こっちはまだ14時だ。とりあえず、塩と油を買いに行かなければ。おっと、まずは先にピザソースとガーリックトーストのレシピ検索だ。帰ってから「あれも買えば良かった」は俺の得意技。
油断していた。「ピザソース レシピ」だけで膨大なパターンが引っかかる。ガーリックトーストもだ。とりあえず、有名サイトのベーシックなレシピに目を通す。あっちでも作れるように、出来るだけシンプルなヤツだ。いくつか目を通して、大体理解した。玉ねぎのみじん切りとニンニクのすりおろし、トマトを煮込む。味付けは、塩とハーブだ。オレガノって聞いたことがあるような、ないような。あっちで採れるハーブならいいんだが、今のところ彼らが収集した植物の中には含まれていない。これも後で種をポチっておくか。

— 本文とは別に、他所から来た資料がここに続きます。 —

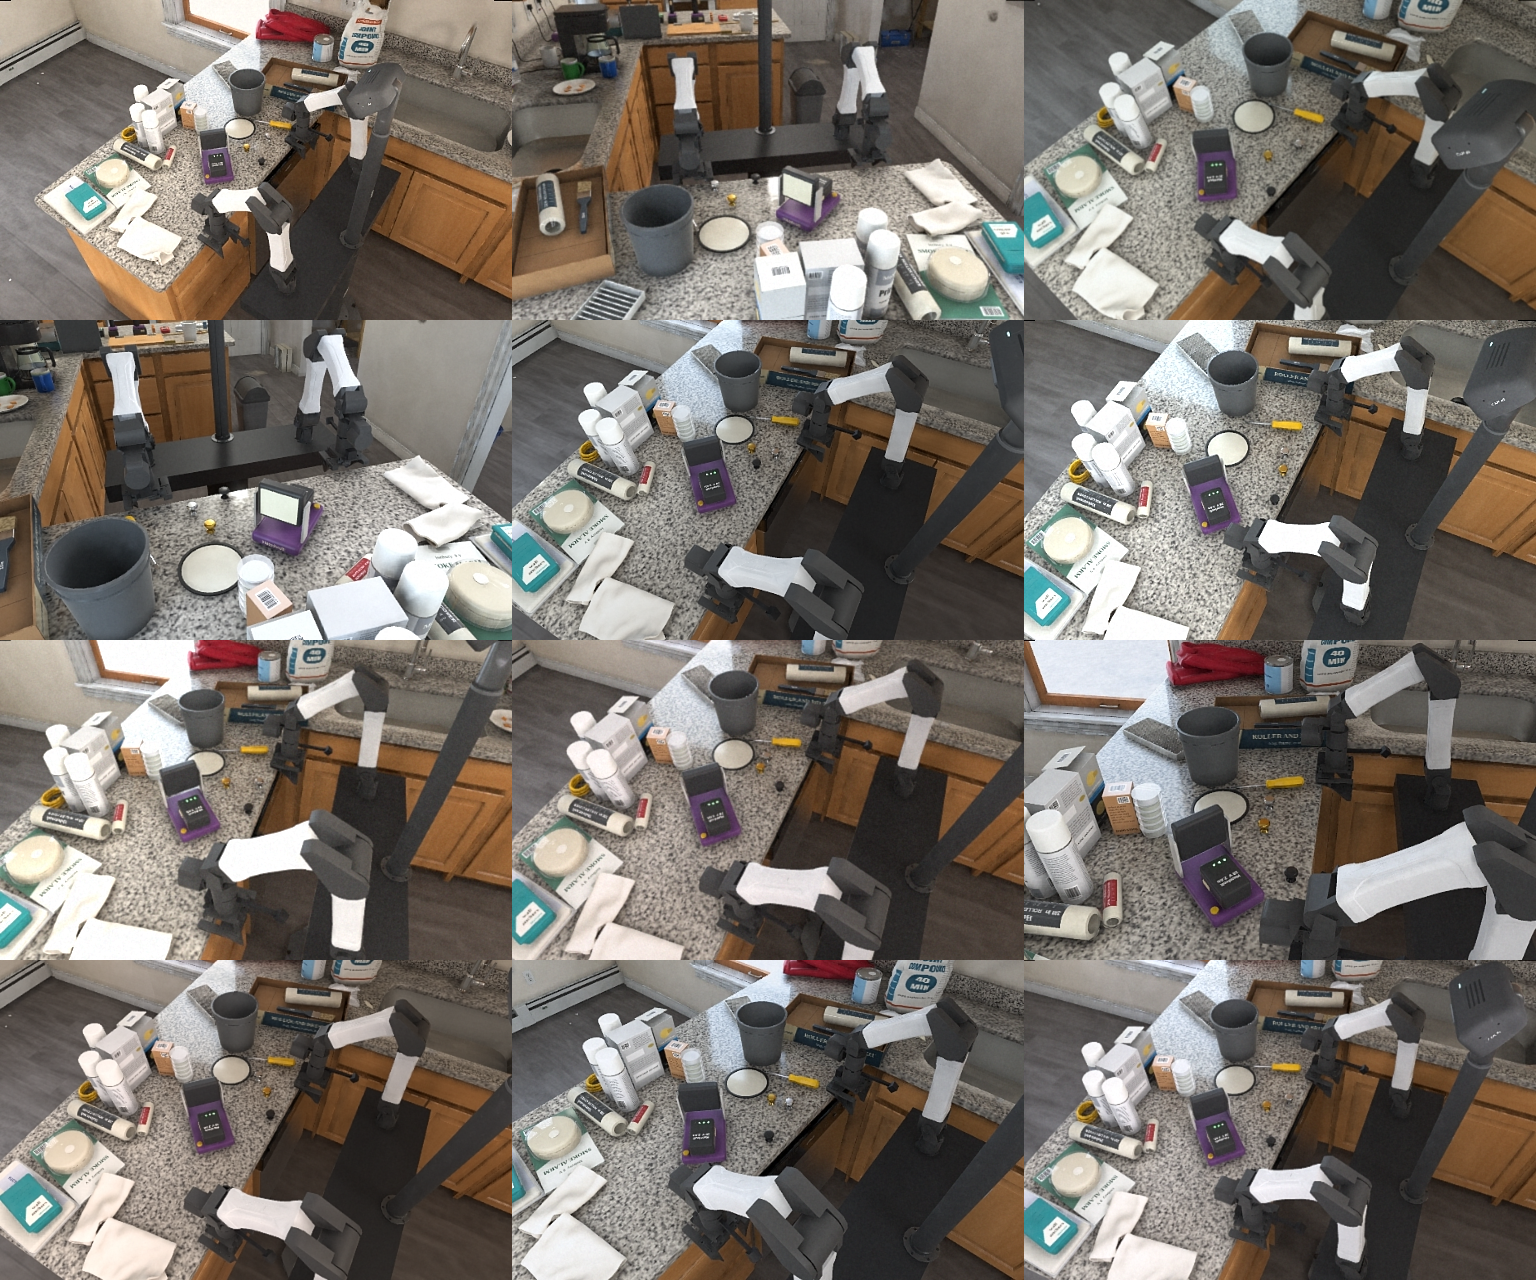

ガーリックトーストにはパセリが付き物だ。買って来よう。それにしても、いずれにせよニンニクはすりおろさなければならないな。すりおろしや微塵切りが楽になるようなグッズが欲しくなる。いやいや、何で俺が村人全員分のピザソースやガーリックトーストを作る気になってるんだ。しっかりしろ。あっちでも社畜になってどうするんだ。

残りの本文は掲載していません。